動物実験において、鍼治療は脳由来神経栄養因子、グリア細胞由来神経栄養因子サイクロフィリン A. など、各種の神経保護因子を増加して神経保護作用を示す。さらに鍼治療は、中脳ドーパミン作動性神経細胞に酸化ストレスを減少させて、細胞死のプロセスを減少させる。したがって、パーキンソン病患者に対する鍼治療の早い段階からの適用がより効果的であると示唆されている(5)。

これらの報告は、脳における変性疾患に対しても鍼治療が有効であることを期待させる。個人的にも、その可能性はあると考えている。しかし、鍼刺激によって神経栄養因子や保護因子の分泌が増加したとして、継続的な治療によってそれが維持されるのか、反応が減弱したり、枯渇させることは無いのか、長期的な研究が皆無。さらに、これらの因子が不足している根本的な原因としての、遺伝子の異常を是正できるのかが問題である。

最近では、摂取した食物の、栄養シグナルが遺伝子を改変することが分かっており、鍼刺激によるシグナルが遺伝子へ影響を与える可能性もあり得ることではあるが。

また気になるのは、GB34(陽陵泉)とLR3(太衝)などへの鍼刺激の効果を以て、単純に、経穴に特殊性があると主張する報告を見かける。しかし、これらの研究は、同一の神経領域にある他の経穴との比較が行われていない。この2穴は腓骨神経の走行上であり、当然、腓骨神経に対する刺激である。経穴に特殊性があると結論づけるには、腓骨神経上の他の部位への刺激を対照として比較検討しなければならない。さらに、下肢における他の神経でも検証する必要がある。

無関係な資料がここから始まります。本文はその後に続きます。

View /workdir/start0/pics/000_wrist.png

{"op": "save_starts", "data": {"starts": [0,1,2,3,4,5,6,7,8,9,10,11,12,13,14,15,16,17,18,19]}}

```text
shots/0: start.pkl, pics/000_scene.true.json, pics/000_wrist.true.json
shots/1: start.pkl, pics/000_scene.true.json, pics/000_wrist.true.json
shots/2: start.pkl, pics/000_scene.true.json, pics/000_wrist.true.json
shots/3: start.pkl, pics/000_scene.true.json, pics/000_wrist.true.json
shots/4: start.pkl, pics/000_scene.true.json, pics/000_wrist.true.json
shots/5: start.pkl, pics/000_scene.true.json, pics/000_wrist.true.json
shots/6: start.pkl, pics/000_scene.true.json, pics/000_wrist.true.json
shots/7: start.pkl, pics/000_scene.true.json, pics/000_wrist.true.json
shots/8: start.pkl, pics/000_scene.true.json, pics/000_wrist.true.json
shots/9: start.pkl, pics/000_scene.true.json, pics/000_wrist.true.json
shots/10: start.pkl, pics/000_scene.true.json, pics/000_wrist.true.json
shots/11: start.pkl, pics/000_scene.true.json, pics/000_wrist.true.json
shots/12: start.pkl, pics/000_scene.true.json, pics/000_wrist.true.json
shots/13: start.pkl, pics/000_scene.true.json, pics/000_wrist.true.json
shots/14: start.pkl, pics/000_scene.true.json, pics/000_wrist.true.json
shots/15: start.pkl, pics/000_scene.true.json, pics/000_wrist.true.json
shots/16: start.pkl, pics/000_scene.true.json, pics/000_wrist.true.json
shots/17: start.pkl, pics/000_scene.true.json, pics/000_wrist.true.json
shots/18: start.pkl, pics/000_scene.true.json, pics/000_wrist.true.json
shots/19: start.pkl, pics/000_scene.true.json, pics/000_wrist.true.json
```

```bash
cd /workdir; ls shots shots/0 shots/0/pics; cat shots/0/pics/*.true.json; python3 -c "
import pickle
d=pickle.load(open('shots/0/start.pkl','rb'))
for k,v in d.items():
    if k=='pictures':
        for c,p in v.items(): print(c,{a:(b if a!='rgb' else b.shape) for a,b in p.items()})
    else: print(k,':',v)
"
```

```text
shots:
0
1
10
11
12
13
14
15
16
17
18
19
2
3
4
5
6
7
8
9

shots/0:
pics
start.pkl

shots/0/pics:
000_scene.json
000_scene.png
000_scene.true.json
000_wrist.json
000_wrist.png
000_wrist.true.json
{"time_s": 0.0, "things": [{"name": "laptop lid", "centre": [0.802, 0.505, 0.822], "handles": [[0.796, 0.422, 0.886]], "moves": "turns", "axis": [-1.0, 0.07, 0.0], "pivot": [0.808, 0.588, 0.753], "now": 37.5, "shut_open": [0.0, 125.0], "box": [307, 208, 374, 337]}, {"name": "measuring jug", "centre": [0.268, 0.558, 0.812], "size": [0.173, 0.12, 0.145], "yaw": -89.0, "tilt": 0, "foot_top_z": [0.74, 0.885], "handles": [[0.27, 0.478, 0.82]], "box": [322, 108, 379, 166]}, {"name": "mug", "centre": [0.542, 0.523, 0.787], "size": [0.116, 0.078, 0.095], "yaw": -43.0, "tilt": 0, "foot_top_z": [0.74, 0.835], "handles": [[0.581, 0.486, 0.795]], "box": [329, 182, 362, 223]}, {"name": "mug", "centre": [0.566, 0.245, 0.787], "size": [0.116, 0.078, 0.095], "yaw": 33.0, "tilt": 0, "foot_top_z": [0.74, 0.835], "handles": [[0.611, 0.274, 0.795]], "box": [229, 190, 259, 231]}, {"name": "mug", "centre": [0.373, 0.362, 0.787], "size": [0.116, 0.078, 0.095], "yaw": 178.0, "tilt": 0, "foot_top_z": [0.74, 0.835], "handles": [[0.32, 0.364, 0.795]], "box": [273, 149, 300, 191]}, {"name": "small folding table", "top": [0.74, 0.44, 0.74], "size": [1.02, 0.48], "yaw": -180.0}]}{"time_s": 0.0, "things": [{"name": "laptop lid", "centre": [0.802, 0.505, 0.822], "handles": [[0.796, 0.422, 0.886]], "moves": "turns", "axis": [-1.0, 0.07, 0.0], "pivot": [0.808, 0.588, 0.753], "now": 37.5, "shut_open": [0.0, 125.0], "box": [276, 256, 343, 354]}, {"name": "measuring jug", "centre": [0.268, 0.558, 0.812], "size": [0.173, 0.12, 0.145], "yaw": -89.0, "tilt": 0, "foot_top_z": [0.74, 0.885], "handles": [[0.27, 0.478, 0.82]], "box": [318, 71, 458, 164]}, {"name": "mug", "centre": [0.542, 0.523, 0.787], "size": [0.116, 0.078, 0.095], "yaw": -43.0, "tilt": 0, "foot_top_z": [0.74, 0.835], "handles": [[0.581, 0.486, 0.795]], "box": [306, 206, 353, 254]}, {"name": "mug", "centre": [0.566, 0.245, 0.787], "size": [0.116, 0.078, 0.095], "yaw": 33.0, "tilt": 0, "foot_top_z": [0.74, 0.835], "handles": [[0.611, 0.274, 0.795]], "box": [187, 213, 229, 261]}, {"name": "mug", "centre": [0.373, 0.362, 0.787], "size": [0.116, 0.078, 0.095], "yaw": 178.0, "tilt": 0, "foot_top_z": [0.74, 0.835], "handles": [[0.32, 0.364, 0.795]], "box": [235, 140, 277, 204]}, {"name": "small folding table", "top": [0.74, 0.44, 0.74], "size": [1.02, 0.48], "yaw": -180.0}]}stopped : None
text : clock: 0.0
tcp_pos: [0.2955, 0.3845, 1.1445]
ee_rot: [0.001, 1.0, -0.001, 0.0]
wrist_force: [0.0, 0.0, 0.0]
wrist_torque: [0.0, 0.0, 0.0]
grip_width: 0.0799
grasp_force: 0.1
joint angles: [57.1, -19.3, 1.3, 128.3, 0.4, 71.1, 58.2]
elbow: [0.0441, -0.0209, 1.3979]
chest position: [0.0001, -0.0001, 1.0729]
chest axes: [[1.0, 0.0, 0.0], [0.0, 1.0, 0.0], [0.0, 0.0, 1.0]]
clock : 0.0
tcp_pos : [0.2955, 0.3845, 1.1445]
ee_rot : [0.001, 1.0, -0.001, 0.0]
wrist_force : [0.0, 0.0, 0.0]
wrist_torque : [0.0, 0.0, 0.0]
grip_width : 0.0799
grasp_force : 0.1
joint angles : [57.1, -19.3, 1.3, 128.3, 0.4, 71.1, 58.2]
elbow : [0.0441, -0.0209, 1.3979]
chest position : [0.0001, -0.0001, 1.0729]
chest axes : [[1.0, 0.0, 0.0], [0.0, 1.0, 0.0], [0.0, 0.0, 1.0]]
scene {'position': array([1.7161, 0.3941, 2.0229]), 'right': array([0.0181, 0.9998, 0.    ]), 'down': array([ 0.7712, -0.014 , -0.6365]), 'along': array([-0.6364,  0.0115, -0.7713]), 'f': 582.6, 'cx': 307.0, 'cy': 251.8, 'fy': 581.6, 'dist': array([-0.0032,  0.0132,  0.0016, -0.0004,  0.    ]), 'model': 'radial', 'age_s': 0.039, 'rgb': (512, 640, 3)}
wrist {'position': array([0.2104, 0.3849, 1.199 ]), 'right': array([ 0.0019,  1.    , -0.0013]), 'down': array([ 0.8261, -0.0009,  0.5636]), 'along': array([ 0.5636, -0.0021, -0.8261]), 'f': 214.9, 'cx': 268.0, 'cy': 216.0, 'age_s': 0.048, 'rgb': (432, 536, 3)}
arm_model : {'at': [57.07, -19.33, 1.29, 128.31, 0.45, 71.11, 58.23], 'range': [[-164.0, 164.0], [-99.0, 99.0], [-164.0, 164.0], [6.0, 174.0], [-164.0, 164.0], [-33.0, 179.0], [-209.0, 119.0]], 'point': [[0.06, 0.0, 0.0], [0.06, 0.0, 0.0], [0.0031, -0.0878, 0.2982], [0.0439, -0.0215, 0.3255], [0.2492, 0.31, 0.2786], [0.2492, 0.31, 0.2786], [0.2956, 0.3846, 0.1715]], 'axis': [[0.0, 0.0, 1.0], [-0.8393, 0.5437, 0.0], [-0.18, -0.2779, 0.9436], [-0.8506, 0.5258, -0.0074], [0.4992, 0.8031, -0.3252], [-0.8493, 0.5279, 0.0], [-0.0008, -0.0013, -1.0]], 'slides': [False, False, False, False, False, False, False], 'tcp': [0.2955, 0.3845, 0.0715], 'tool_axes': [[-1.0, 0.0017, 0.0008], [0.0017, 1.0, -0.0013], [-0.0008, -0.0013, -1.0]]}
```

問題は多いが、鍼治療の更なる可能性には大きな期待がある。

1.
Marlene Fischer, Georg Wille, Stephanie Klien, et al.,
Brain-derived neurotrophic factor in primary headaches.
J Headache Pain. 2012 Aug; 13(6): 469–475.
Published online 2012 May 15. doi: 10.1007/s10194-012-0454-5

2.
Marlene Fischer, Georg Wille, Stephanie Klien, et al.,
Brain-derived neurotrophic factor in primary headaches.
J Headache Pain. 2012 Aug; 13(6): 469–475.
Published online 2012 May 15. doi: 10.1007/s10194-012-0454-5

3.
Guo J1, Liu J, Fu W, Ma W, Xu Z, Yuan M, Zhou X, Hu J.
Effect of electroacupuncture stimulation of hindlimb on seizure incidence and supragranular mossy fiber sprouting in a rat model of epilepsy.
J Physiol Sci. 2008 Oct;58(5):309-15. doi: 10.2170/physiolsci.RP010508. Epub 2008 Oct 9.

4.
Choi YG1, Yeo S, Hong YM, Lim S.,
Neuroprotective changes of striatal degeneration-related gene expression by acupuncture in an MPTP mouse model of Parkinsonism: microarray analysis.
Cell Mol Neurobiol. 2011 Apr;31(3):377-91. doi: 10.1007/s10571-010-9629-2. Epub 2010 Nov 25.

5.
Joh TH1, Park HJ, Kim SN, Lee H.,
Recent development of acupuncture on Parkinson's disease.
Neurol Res. 2010 Feb;32 Suppl 1:5-9. doi: 10.1179/016164109X12537002793643.